MediaScope
February 9 and 23, 2004
Dedicated to experimentation with cinematic form
and content, MediaScope presents emerging and recognized
artists who discuss their work with the audience. The program explores
filmmaking and videomaking, as well as Web-based, installation,
and digital art practices.
Organized by Sally Berger, Assistant Curator;
Jytte Jensen, Curator; Laurence Kardish, Senior Curator; Barbara
London, Associate Curator; and Joshua Siegel, Assistant Curator,
Department of Film and Media.

A media artist since he abandoned oil painting in 1989, Wang Jianwei
discusses Spider (2004), Ceremony (2003) and Ping
Feng (2001), as well as recent video and multi-media theater
works.

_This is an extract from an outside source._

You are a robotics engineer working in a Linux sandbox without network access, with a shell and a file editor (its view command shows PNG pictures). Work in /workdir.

Haunted by questions of power and truth, he explores the
networks of corporate culture, and the perils of celebrity as an
ancient phenomenon. Wang Jianwei's other videos are part of China
Now, MoMA's exhibition at The Gramercy Theatre,
February 12–16. Program approx. 90 min.
Providence-based artist Ben Russell presents two works: his ethnographic
film Daumë (2000) and The Twenty-One Lives of
William H. Bonney (2004, premiere) which, according to the
filmmaker, is “the figure of Billy the Kid, a Notorious and
Legendary Outlaw, reproduced entirely through re-enactments of the
Violent and Sudden Deaths of the Twenty-One Men He (May Have) Killed.”
Russell considers himself (and the exhibition curators concur) equal
parts Image-Maker, Inventor, and Escape Artist, and his films are
of a likewise Varied and Curious Sort. Program approx. 90 min.